Em Foco 0209

Após o nascimento, Vitória só viveu nove anos. Três balas na cabeça acabaram com suas esperanças, mesmo sonhando em um ambiente onde a violência advinda do tráfico de drogas dava as ordens. Um horror que aconteceu no Ibura de Baixo, mas que pode se repetir em outras localidades do Recife e de Pernambuco. É essa banalidade do mal que Silvia Bessa repudia no seu texto para o Em Foco do Diario de Pernambuco desta terça-feira.

Horror dos horrores

Execução da menina Vitória Nascimento não pode ser tida como crime aceitável porque não devemos nos apequenar diante da violência  urbana

Silvia Bessa

O horror dos horrores é supor que Vitória Batista Nascimento dos Santos, 9 anos, foi executada com três tiros na cabeça porque gritava o medo perante aqueles que caçavam seu irmão de apenas 12 anos. Um irmão quase-criança e quase-adolescente, supostamente procurado por traficantes e, pelo que conta a família, devedor de R$ 250. Doze anos tem ele. Até há uma segunda hipótese aventada pela polícia ao iniciar a investigação sobre o crime: Vitória pode ainda ter sido morta porque um traficante queria comprar a casa onde morava a menina com mãe e irmãos.
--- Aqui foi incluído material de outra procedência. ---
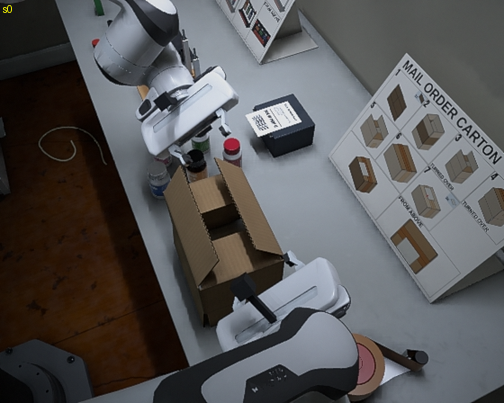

Seja como for,  acabou assassinada, o garoto foi (é?) buscado por traficantes, uma irmã pequenina de seis anos tirou às pressas outros três irmãos menores da linha de fogo, a mãe Ana Cristina do Nascimento foi baleada e está hospitalizada, e parentes afirmam que ela e o filho são viciados em crack. Este é o Recife do absurdo, fração da capital do estado de Pernambuco no último dia de agosto de 2014. É o fragmento da violência que nem sempre vemos ou temos notícia.
Não é aceitável. É o horror dos horrores porque, se se começa a achar desajuste dessa proporção algo comum; se a gente banalizar esse mundo mesmo que seja como espectadores, a gente vai se apequenar cada dia mais. Vitória, que até domingo residia no Ibura de Baixo (Zona Sul do Recife), foi enterrada nessa segunda-feira, mas não há ponto final no contexto que envolve ela, o ambiente das drogas e da família. Ficam as perguntas: e os que restaram? E o irmão de 12 anos? É de se pensar sobre a história por trás da história. Essa de um garoto de 12 anos, que ao tudo indica não só usa drogas como deve dinheiro a quem vende drogas, que é visto pela comunidade como um dos supostos causadores indiretos da tragédia…
Busquei ouvir uma das maiores especialistas em medicina da adolescência em Pernambuco, a hebiatra Betinha Fernandes. Queria conversar sobre violência e a repercussão dela sobre a vida desses meninos tão jovens, de 10, 12 anos. Disse-me ela: “a criança expressa o que está acontecendo na família. Essa criança é vista como o problema, mas ela é a representação do que está acontecendo no núcleo familiar”.
A violência que envolve e vitimiza crianças e adolescentes numa e de uma família começa – em vários casos – por meio do uso de substâncias químicas pelos adultos, álcool e crack, e vai ganhando corpo quando, enfim, afeta os mais novos. “chamamos de disfunção familiar essa violência que muitas vezes atinge o comportamento do paciente. Estou no ambulatório de pediatria do comportamento do Hospital das Clínicas há quase quinze anos e minha experiência mostra que a violência tem trazido inúmeros prejuízo para crianças e adolescentes”, disse Betinha, que além de clinicar, ensina a disciplina de violência contra criança e adolescente a alunos de medicina da Universidade Federal de Pernambuco e acaba de assumir a coordenação de saúde integral da adolescência da Uninassau.
“É uma coisa assombrosa o que a violência faz com uma criança. Faz a criança calar, ter rendimento escolar baixo, faz adoecer. Hoje em dia temos observado casos de depressão precoces. Acho assustador ver meninos e meninas de 7 ou 8 anos verbalizarem que sentem vontade de morrer. Assustador”, definiu a médica, uma veterana que trabalha  com adolescentes desde 1980.
Conversando com Betinha Fernandes na tarde desta segunda, lamentamos juntas a morte de Vitória e a pobreza, que “em si não é causa única da violência, mas se acrescenta a fatores múltiplos”. Por fim, ela sintetizou como ninguém em uma frase um sentimento que guiava meus pensamentos: “Na hora que eu parar de me espantar com casos como esse, vou virar um robô”.
Eu quero continuar sendo gente; e achando a execução de uma menina de 9 anos um horror.